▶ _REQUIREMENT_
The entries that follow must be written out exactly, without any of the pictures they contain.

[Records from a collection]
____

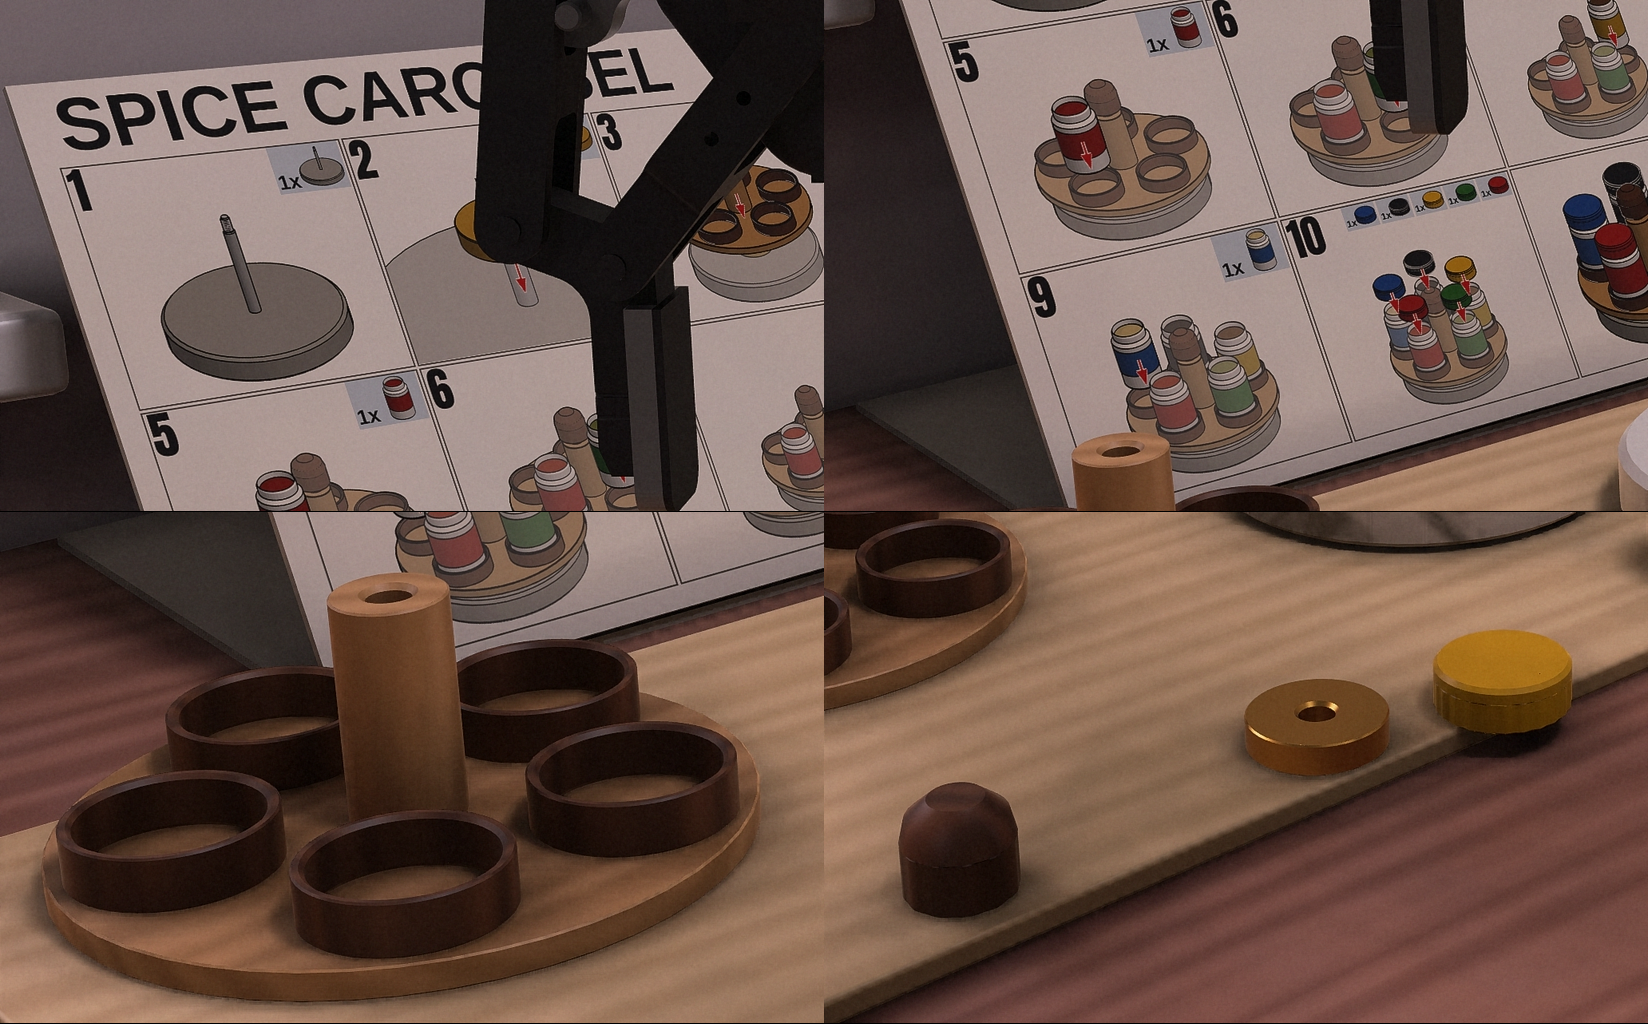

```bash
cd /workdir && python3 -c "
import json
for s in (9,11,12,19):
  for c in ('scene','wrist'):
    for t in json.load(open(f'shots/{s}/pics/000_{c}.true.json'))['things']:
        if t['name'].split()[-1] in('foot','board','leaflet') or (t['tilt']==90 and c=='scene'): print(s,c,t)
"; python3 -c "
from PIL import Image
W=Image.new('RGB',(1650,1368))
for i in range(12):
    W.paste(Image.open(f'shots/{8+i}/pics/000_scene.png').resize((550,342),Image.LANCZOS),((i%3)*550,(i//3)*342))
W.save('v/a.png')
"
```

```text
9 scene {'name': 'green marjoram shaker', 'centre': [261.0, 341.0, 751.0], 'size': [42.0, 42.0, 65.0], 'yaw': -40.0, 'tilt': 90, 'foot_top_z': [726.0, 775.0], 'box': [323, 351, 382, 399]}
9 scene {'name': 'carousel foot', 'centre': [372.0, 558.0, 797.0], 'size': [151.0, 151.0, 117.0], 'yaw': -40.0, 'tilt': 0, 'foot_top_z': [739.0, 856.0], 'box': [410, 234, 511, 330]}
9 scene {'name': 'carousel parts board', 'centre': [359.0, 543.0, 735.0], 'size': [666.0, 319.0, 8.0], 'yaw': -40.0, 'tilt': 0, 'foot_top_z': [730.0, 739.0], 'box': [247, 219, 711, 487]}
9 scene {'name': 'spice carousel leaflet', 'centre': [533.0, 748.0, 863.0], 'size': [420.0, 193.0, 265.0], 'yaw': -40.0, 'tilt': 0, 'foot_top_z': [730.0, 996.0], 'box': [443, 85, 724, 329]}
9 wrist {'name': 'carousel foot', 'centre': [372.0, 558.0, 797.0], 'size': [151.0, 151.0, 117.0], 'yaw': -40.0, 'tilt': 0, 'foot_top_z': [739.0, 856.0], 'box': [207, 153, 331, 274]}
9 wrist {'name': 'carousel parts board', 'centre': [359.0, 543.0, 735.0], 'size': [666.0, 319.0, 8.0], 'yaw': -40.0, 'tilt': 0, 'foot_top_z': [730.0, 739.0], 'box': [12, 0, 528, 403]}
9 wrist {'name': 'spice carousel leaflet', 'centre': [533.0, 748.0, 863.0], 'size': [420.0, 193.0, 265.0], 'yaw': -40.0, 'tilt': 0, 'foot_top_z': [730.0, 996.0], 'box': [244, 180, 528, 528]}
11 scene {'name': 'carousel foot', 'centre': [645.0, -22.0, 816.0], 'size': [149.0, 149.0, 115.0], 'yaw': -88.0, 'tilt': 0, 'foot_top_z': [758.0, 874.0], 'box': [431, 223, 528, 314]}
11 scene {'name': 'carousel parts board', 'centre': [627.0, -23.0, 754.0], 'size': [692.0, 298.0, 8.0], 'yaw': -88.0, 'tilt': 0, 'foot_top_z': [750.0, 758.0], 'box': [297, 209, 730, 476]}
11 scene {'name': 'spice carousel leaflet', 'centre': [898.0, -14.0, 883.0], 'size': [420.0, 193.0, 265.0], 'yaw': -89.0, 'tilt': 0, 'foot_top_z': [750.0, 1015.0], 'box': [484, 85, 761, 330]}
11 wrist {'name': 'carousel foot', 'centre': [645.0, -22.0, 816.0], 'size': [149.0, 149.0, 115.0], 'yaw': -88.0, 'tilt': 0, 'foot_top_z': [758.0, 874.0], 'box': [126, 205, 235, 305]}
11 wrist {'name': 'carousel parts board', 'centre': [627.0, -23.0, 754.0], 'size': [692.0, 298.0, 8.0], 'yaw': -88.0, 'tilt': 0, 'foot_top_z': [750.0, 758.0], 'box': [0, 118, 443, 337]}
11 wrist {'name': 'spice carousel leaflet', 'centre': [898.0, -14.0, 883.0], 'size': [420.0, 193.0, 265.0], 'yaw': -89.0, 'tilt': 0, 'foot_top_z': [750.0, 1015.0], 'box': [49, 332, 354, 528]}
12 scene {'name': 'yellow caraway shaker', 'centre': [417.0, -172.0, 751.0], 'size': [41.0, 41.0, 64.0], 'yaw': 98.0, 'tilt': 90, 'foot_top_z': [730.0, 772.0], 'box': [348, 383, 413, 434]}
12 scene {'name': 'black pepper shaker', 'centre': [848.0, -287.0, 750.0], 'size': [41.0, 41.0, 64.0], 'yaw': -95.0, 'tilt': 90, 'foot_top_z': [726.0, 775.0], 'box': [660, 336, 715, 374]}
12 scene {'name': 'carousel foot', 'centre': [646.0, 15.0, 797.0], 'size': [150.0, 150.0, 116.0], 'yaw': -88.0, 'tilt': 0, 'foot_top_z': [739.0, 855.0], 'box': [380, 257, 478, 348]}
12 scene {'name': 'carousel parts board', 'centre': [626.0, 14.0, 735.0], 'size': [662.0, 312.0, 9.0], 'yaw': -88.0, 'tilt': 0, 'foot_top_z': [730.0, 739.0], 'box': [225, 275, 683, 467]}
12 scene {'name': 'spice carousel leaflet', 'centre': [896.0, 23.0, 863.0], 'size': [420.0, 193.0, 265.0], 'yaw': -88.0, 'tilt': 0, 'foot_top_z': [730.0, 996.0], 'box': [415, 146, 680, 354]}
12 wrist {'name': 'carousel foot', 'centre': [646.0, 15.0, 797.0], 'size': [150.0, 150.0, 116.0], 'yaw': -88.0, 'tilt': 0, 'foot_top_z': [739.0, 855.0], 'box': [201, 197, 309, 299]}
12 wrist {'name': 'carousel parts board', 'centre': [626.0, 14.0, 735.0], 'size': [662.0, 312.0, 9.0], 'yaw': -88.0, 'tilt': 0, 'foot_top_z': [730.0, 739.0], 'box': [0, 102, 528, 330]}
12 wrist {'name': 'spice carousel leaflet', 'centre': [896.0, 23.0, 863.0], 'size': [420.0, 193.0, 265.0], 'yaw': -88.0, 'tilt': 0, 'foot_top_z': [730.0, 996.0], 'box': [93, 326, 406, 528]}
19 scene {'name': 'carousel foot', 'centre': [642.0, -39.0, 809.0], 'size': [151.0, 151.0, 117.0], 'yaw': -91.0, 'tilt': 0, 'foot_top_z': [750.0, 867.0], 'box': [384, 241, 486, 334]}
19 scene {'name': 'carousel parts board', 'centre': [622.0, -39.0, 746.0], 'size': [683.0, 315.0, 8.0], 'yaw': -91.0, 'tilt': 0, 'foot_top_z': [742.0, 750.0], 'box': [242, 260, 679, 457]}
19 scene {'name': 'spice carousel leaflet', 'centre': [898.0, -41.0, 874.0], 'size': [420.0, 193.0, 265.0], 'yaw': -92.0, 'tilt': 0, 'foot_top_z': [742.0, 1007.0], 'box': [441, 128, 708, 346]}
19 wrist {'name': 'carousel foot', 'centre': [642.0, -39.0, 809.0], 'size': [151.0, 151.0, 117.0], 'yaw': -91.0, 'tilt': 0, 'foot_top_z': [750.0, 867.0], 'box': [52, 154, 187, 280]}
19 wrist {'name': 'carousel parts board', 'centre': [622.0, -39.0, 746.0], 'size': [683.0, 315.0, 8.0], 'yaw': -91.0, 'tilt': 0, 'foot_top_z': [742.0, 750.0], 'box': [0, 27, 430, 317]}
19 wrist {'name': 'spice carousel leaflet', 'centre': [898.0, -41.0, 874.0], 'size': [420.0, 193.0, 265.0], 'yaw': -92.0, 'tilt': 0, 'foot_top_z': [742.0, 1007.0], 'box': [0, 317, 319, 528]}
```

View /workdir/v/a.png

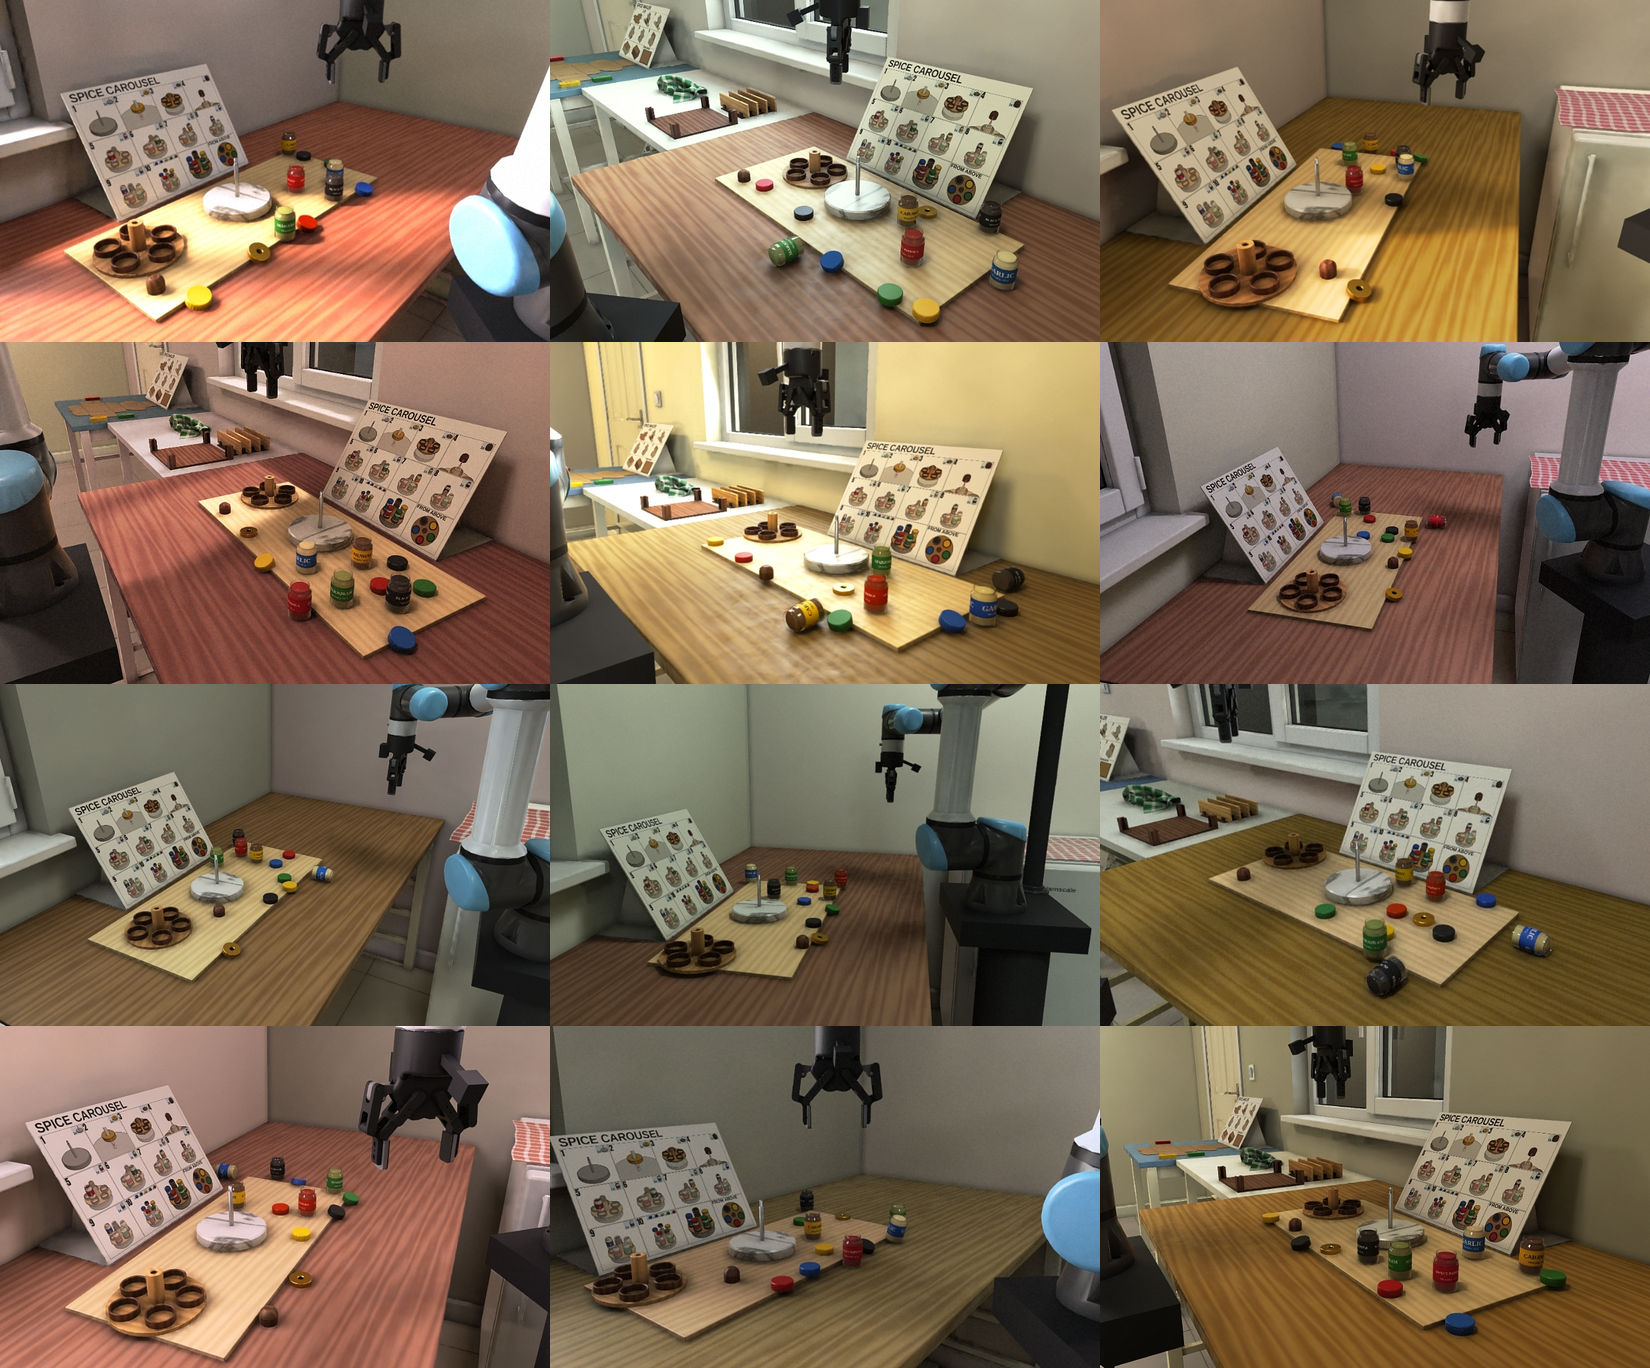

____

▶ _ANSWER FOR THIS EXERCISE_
```bash
cd /workdir && python3 -c "
import json
for s in (9,11,12,19):
  for c in ('scene','wrist'):
    for t in json.load(open(f'shots/{s}/pics/000_{c}.true.json'))['things']:
        if t['name'].split()[-1] in('foot','board','leaflet') or (t['tilt']==90 and c=='scene'): print(s,c,t)
"; python3 -c "
from PIL import Image
W=Image.new('RGB',(1650,1368))
for i in range(12):
    W.paste(Image.open(f'shots/{8+i}/pics/000_scene.png').resize((550,342),Image.LANCZOS),((i%3)*550,(i//3)*342))
W.save('v/a.png')
"
```

```text
9 scene {'name': 'green marjoram shaker', 'centre': [261.0, 341.0, 751.0], 'size': [42.0, 42.0, 65.0], 'yaw': -40.0, 'tilt': 90, 'foot_top_z': [726.0, 775.0], 'box': [323, 351, 382, 399]}
9 scene {'name': 'carousel foot', 'centre': [372.0, 558.0, 797.0], 'size': [151.0, 151.0, 117.0], 'yaw': -40.0, 'tilt': 0, 'foot_top_z': [739.0, 856.0], 'box': [410, 234, 511, 330]}
9 scene {'name': 'carousel parts board', 'centre': [359.0, 543.0, 735.0], 'size': [666.0, 319.0, 8.0], 'yaw': -40.0, 'tilt': 0, 'foot_top_z': [730.0, 739.0], 'box': [247, 219, 711, 487]}
9 scene {'name': 'spice carousel leaflet', 'centre': [533.0, 748.0, 863.0], 'size': [420.0, 193.0, 265.0], 'yaw': -40.0, 'tilt': 0, 'foot_top_z': [730.0, 996.0], 'box': [443, 85, 724, 329]}
9 wrist {'name': 'carousel foot', 'centre': [372.0, 558.0, 797.0], 'size': [151.0, 151.0, 117.0], 'yaw': -40.0, 'tilt': 0, 'foot_top_z': [739.0, 856.0], 'box': [207, 153, 331, 274]}
9 wrist {'name': 'carousel parts board', 'centre': [359.0, 543.0, 735.0], 'size': [666.0, 319.0, 8.0], 'yaw': -40.0, 'tilt': 0, 'foot_top_z': [730.0, 739.0], 'box': [12, 0, 528, 403]}
9 wrist {'name': 'spice carousel leaflet', 'centre': [533.0, 748.0, 863.0], 'size': [420.0, 193.0, 265.0], 'yaw': -40.0, 'tilt': 0, 'foot_top_z': [730.0, 996.0], 'box': [244, 180, 528, 528]}
11 scene {'name': 'carousel foot', 'centre': [645.0, -22.0, 816.0], 'size': [149.0, 149.0, 115.0], 'yaw': -88.0, 'tilt': 0, 'foot_top_z': [758.0, 874.0], 'box': [431, 223, 528, 314]}
11 scene {'name': 'carousel parts board', 'centre': [627.0, -23.0, 754.0], 'size': [692.0, 298.0, 8.0], 'yaw': -88.0, 'tilt': 0, 'foot_top_z': [750.0, 758.0], 'box': [297, 209, 730, 476]}
11 scene {'name': 'spice carousel leaflet', 'centre': [898.0, -14.0, 883.0], 'size': [420.0, 193.0, 265.0], 'yaw': -89.0, 'tilt': 0, 'foot_top_z': [750.0, 1015.0], 'box': [484, 85, 761, 330]}
11 wrist {'name': 'carousel foot', 'centre': [645.0, -22.0, 816.0], 'size': [149.0, 149.0, 115.0], 'yaw': -88.0, 'tilt': 0, 'foot_top_z': [758.0, 874.0], 'box': [126, 205, 235, 305]}
11 wrist {'name': 'carousel parts board', 'centre': [627.0, -23.0, 754.0], 'size': [692.0, 298.0, 8.0], 'yaw': -88.0, 'tilt': 0, 'foot_top_z': [750.0, 758.0], 'box': [0, 118, 443, 337]}
11 wrist {'name': 'spice carousel leaflet', 'centre': [898.0, -14.0, 883.0], 'size': [420.0, 193.0, 265.0], 'yaw': -89.0, 'tilt': 0, 'foot_top_z': [750.0, 1015.0], 'box': [49, 332, 354, 528]}
12 scene {'name': 'yellow caraway shaker', 'centre': [417.0, -172.0, 751.0], 'size': [41.0, 41.0, 64.0], 'yaw': 98.0, 'tilt': 90, 'foot_top_z': [730.0, 772.0], 'box': [348, 383, 413, 434]}
12 scene {'name': 'black pepper shaker', 'centre': [848.0, -287.0, 750.0], 'size': [41.0, 41.0, 64.0], 'yaw': -95.0, 'tilt': 90, 'foot_top_z': [726.0, 775.0], 'box': [660, 336, 715, 374]}
12 scene {'name': 'carousel foot', 'centre': [646.0, 15.0, 797.0], 'size': [150.0, 150.0, 116.0], 'yaw': -88.0, 'tilt': 0, 'foot_top_z': [739.0, 855.0], 'box': [380, 257, 478, 348]}
12 scene {'name': 'carousel parts board', 'centre': [626.0, 14.0, 735.0], 'size': [662.0, 312.0, 9.0], 'yaw': -88.0, 'tilt': 0, 'foot_top_z': [730.0, 739.0], 'box': [225, 275, 683, 467]}
12 scene {'name': 'spice carousel leaflet', 'centre': [896.0, 23.0, 863.0], 'size': [420.0, 193.0, 265.0], 'yaw': -88.0, 'tilt': 0, 'foot_top_z': [730.0, 996.0], 'box': [415, 146, 680, 354]}
12 wrist {'name': 'carousel foot', 'centre': [646.0, 15.0, 797.0], 'size': [150.0, 150.0, 116.0], 'yaw': -88.0, 'tilt': 0, 'foot_top_z': [739.0, 855.0], 'box': [201, 197, 309, 299]}
12 wrist {'name': 'carousel parts board', 'centre': [626.0, 14.0, 735.0], 'size': [662.0, 312.0, 9.0], 'yaw': -88.0, 'tilt': 0, 'foot_top_z': [730.0, 739.0], 'box': [0, 102, 528, 330]}
12 wrist {'name': 'spice carousel leaflet', 'centre': [896.0, 23.0, 863.0], 'size': [420.0, 193.0, 265.0], 'yaw': -88.0, 'tilt': 0, 'foot_top_z': [730.0, 996.0], 'box': [93, 326, 406, 528]}
19 scene {'name': 'carousel foot', 'centre': [642.0, -39.0, 809.0], 'size': [151.0, 151.0, 117.0], 'yaw': -91.0, 'tilt': 0, 'foot_top_z': [750.0, 867.0], 'box': [384, 241, 486, 334]}
19 scene {'name': 'carousel parts board', 'centre': [622.0, -39.0, 746.0], 'size': [683.0, 315.0, 8.0], 'yaw': -91.0, 'tilt': 0, 'foot_top_z': [742.0, 750.0], 'box': [242, 260, 679, 457]}
19 scene {'name': 'spice carousel leaflet', 'centre': [898.0, -41.0, 874.0], 'size': [420.0, 193.0, 265.0], 'yaw': -92.0, 'tilt': 0, 'foot_top_z': [742.0, 1007.0], 'box': [441, 128, 708, 346]}
19 wrist {'name': 'carousel foot', 'centre': [642.0, -39.0, 809.0], 'size': [151.0, 151.0, 117.0], 'yaw': -91.0, 'tilt': 0, 'foot_top_z': [750.0, 867.0], 'box': [52, 154, 187, 280]}
19 wrist {'name': 'carousel parts board', 'centre': [622.0, -39.0, 746.0], 'size': [683.0, 315.0, 8.0], 'yaw': -91.0, 'tilt': 0, 'foot_top_z': [742.0, 750.0], 'box': [0, 27, 430, 317]}
19 wrist {'name': 'spice carousel leaflet', 'centre': [898.0, -41.0, 874.0], 'size': [420.0, 193.0, 265.0], 'yaw': -92.0, 'tilt': 0, 'foot_top_z': [742.0, 1007.0], 'box': [0, 317, 319, 528]}
```

View /workdir/v/a.png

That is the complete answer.